Psychopharmacology (Impact Factor: 3.88). 02/1992; 106(2):143-53. DOI: 10.1007/BF02801965
Source: PubMed

ABSTRACT There has been much recent interest in the possibility that signals for drug use in humans acquire the ability to evoke classically conditioned (learned) states which motivate drug taking. Much data now suggest that cues paired with drug use come to elicit physiological responses and subjective reports of drug-related feelings like craving and withdrawal.
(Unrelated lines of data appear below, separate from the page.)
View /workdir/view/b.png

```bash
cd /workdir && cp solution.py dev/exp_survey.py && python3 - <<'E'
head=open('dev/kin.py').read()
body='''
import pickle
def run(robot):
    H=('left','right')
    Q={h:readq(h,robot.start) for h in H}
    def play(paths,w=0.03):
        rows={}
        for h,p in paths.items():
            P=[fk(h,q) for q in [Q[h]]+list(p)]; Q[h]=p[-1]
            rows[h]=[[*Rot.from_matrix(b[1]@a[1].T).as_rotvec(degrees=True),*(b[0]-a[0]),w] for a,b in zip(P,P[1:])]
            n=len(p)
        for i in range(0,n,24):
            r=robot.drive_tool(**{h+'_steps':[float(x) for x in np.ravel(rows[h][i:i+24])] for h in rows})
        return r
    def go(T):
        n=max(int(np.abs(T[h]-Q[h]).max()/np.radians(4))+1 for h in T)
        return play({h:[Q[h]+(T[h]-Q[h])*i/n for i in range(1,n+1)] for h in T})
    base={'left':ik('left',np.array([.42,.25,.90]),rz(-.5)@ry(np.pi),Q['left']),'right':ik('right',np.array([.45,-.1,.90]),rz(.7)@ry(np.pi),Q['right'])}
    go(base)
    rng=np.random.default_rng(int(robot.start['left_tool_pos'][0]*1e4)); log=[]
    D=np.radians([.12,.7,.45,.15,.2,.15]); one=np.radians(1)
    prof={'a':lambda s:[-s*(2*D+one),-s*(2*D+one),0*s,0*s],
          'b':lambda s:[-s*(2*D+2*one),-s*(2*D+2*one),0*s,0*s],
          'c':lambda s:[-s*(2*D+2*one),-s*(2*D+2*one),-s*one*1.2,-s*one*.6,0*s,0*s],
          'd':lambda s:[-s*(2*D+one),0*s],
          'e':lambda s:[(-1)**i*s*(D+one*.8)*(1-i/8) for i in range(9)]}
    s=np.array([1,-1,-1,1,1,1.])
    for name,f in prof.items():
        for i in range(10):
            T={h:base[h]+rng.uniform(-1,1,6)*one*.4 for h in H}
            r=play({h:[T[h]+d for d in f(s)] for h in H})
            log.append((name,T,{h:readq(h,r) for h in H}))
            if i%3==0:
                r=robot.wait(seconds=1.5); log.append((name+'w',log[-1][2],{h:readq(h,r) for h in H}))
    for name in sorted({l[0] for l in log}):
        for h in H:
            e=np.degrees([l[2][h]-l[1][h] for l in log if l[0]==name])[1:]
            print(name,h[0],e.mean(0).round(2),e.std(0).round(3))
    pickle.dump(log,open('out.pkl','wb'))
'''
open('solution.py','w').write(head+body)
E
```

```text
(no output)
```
However, the designs employed do not permit the conclusion that the observed responding results from classical conditioning. Studies which look directly at conditioning in the laboratory by pairing neutral stimuli with drug administration have not provided appropriate controls for unlearned effects such as sensitization or pseudo-conditioning. Similarly, studies which assess responding to cues thought to signal drug use in the natural environment (e.g., the sight of someone injecting heroin) have not adequately assessed whether such cues have unconditioned (unlearned) effects. Determining whether responding to drug-related cues results from classical conditioning has important implications for the development of drug treatments. Consequently, the purpose of the present review is to outline a set of criteria for determining that responses to drug-related stimuli in humans are learned. Existing studies are reviewed in light of these criteria and paradigms for further work are suggested.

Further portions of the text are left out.